Con todo, advierte  la Corte que contrario a lo afirmado por el accionante, el Despacho  examinó las solicitudes probatorias de la Fiscalía de  cara al artículo 357  de la Ley 906 de 2004. En ese orden, indicó que se negó  la aducción de la denuncia presentada el 16 de septiembre de  2015 por la madre de la menor, dado que el documento no se encuentra  firmado y, en ese orden, se cuestionó su autenticidad.  

Sin embargo, en  consideración del Despacho accionado, ello no le resta  credibilidad, ni tiene la virtualidad de desfigurar su conducencia.  

Así mismo,  respecto del reporte de afiliación al sistema de seguridad  social en salud, el oficio del 28 de marzo de 2017 suscrito por el  Coordinador de Atención al Usuario de la EPS Cruz Blanca y las  actas de las audiencias celebradas ante los jueces de control de  garantías de control previo y posterior de búsqueda  selectiva en bases de datos, encontró que la Fiscalía  cumplió con el debido proceso probatorio, esto es, con todos  los requisitos y formalidades legalmente previstas para su decreto y  práctica.  

En el mismo orden,  consideró procedente escuchar los testimonios de los  investigadores técnicos de la Policía Nacional, en  razón a que se acredito su conducencia, pertinencia y  utilidad.  

Sumado a ello, se  advierte que en curso de la audiencia pública celebrada el 6  de febrero de 2018, la Fiscalía reseñó la  pertinencia y la conducencia de sus solicitudes probatorias, en tanto  señaló qué pretende probar con cada una de ellas  y las razones por las que resultan determinantes para acreditar que  JHOAN FEISAR DELGADO CARANTÓN es responsable de la conducta de  inasistencia alimentaria.  

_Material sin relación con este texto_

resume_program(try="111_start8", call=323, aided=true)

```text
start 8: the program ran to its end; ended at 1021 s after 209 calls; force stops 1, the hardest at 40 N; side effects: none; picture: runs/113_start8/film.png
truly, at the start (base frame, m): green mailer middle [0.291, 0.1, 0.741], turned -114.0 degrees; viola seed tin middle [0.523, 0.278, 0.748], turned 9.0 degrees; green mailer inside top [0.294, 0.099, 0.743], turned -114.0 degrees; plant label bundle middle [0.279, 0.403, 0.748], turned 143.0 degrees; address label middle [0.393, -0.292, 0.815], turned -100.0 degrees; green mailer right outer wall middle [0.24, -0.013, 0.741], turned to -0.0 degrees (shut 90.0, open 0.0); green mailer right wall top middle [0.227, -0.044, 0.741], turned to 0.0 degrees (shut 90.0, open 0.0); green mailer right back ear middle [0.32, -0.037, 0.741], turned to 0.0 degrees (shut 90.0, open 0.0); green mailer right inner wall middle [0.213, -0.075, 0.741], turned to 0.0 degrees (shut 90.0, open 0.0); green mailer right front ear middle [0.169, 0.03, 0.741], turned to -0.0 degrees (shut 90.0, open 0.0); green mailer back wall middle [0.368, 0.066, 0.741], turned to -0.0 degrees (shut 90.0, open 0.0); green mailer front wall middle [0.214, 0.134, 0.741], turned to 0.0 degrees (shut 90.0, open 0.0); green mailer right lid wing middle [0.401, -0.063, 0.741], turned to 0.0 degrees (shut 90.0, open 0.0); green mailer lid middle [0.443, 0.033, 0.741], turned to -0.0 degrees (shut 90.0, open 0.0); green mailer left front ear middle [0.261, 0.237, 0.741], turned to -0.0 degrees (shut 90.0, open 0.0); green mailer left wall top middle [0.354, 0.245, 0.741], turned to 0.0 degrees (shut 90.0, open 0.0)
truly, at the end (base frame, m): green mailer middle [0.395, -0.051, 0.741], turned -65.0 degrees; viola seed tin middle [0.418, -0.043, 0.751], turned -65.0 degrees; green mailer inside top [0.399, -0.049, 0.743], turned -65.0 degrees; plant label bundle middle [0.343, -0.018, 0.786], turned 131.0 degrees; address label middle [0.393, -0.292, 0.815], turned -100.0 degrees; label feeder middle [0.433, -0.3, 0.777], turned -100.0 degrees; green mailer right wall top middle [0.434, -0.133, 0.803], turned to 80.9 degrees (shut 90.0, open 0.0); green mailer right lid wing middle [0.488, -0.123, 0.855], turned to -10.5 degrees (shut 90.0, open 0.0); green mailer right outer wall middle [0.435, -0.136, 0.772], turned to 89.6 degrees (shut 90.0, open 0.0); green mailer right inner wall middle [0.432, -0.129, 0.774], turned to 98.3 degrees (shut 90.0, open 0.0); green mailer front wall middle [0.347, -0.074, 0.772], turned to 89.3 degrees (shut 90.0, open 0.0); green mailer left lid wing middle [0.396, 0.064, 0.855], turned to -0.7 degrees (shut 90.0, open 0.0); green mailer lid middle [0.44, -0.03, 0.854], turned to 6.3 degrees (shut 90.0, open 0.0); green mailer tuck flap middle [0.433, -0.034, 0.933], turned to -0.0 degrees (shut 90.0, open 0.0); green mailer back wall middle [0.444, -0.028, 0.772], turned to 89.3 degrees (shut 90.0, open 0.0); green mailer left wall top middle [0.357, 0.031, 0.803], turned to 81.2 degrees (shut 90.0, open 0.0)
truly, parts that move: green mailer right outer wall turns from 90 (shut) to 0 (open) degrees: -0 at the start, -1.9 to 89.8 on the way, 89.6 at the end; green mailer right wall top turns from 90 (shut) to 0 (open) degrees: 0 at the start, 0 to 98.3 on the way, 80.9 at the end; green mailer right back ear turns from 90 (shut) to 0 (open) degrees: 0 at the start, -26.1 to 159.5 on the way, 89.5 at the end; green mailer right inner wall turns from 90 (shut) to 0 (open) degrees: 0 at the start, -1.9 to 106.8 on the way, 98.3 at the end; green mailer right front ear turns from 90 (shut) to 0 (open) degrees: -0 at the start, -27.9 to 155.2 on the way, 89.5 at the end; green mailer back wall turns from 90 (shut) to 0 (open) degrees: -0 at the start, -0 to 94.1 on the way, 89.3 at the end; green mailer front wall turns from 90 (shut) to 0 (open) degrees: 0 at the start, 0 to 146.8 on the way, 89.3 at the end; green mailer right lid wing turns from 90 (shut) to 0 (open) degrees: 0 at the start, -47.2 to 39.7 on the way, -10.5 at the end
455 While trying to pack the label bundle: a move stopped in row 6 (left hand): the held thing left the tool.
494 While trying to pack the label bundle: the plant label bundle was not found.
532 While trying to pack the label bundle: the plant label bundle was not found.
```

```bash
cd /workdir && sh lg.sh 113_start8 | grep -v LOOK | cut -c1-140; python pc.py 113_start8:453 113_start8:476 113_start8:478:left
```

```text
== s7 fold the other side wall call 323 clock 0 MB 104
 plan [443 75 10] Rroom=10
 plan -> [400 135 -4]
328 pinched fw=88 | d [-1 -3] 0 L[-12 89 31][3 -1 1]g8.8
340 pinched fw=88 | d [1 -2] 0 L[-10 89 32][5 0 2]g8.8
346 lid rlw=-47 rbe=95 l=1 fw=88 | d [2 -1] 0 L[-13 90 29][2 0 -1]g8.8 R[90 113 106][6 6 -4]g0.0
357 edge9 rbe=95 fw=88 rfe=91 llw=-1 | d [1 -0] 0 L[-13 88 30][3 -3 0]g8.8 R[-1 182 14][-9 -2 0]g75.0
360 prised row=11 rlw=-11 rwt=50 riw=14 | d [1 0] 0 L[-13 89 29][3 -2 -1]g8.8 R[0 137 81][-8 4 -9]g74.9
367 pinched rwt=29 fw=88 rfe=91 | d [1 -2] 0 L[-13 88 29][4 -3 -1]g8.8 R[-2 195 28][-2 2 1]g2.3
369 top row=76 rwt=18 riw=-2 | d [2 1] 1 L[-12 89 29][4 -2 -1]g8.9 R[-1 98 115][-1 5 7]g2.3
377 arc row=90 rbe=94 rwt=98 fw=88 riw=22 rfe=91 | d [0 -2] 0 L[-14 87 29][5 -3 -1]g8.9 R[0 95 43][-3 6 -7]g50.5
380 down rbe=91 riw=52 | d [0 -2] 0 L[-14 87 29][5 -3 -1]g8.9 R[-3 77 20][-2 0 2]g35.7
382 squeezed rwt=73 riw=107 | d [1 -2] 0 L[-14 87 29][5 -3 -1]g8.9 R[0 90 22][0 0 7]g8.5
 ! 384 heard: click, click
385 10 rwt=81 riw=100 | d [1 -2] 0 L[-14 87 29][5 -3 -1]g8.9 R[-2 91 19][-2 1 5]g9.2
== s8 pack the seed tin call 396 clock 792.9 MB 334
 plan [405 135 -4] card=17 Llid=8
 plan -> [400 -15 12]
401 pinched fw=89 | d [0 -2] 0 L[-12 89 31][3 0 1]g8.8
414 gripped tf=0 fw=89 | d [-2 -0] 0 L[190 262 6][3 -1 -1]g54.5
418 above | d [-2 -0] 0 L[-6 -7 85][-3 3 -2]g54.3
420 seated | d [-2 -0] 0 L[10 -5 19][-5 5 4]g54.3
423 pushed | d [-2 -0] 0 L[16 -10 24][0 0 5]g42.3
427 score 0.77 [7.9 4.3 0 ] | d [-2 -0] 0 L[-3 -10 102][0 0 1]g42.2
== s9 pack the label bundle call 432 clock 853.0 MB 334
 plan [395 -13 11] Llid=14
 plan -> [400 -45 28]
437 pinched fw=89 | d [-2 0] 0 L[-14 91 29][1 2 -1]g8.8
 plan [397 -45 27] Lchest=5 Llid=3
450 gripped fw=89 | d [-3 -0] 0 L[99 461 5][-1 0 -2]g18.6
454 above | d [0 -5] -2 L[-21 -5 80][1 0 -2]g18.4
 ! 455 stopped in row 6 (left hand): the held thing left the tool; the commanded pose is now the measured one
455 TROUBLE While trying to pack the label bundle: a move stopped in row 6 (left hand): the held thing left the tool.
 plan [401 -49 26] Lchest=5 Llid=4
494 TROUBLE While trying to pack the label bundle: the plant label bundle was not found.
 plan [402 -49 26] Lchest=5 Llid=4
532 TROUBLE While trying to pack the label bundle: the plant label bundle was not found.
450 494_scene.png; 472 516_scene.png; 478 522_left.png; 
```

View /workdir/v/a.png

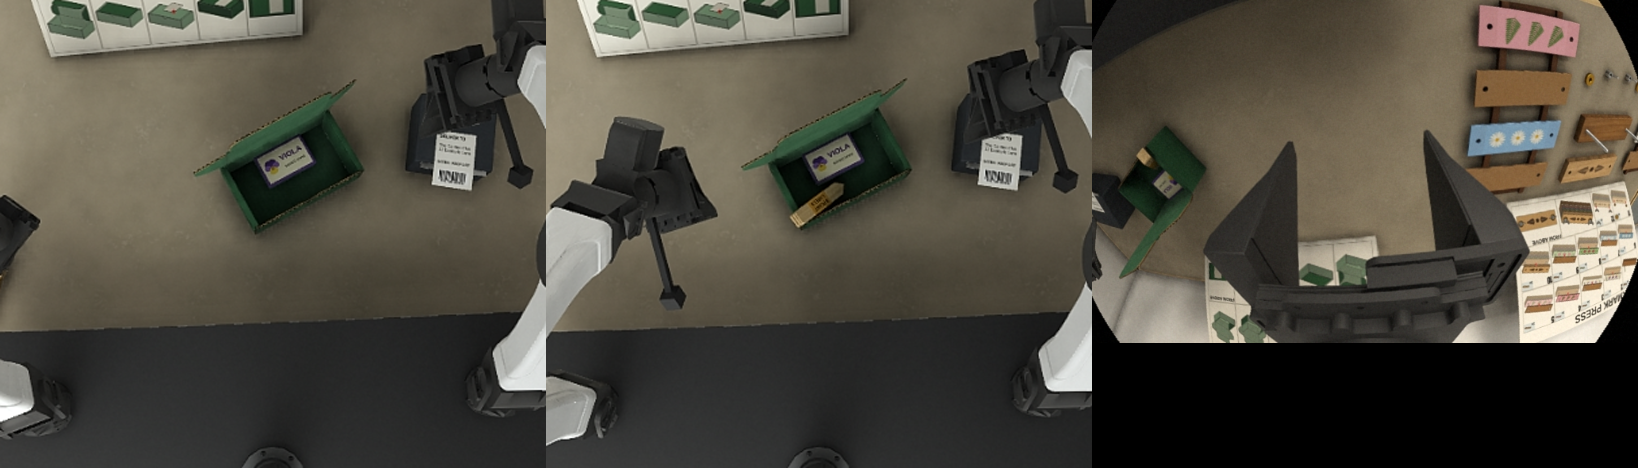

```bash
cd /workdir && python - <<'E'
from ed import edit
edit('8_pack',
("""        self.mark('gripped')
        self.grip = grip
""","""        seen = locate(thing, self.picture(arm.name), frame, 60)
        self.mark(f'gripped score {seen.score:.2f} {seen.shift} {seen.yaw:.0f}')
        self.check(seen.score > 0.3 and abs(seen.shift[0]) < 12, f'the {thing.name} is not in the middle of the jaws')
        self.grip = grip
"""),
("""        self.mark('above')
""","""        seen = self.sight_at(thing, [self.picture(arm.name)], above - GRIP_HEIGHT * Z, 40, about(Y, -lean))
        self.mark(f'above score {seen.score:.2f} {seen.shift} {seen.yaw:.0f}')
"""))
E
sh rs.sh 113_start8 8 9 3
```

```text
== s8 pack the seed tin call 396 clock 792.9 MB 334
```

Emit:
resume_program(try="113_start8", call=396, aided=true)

En  consecuencia, se confirmará el fallo impugnado.  

En mérito  de lo expuesto, la Sala de Decisión de Tutelas N° 2 de la  Sala de Casación Penal de la Corte Suprema de Justicia,  administrando justicia en nombre de la República y por  autoridad de la Ley,  

RESUELVE:  

            

1. CONFIRMAR          la sentencia del          21 de marzo de 2018, mediante la cual la Sala Penal del Tribunal          Superior de San Gil negó la acción de tutela          interpuesta por          JHON FEISAR DELGADO CARANTÓN.  

2.        NOTIFICAR  esta  providencia de conformidad con el artículo 30 del Decreto 2591  de 1991.  

3.        REMITIR  el  expediente a la Corte Constitucional para su eventual revisión.  

NOTIFÍQUESE  Y CÚMPLASE.  

LUIS  ANTONIO HERNÁNDEZ BARBOSA  

Comisión  de servicios  

JOSÉ  LUIS BARCELÓ CAMACHO  

FERNANDO  ALBERTO CASTRO CABALLERO  

NUBIA YOLANDA  NOVA GARCÍA  

Secretaria  

1          Por medio de la cual se establece un procedimiento penal especial          abreviado y se regula la figura del acusador  privado.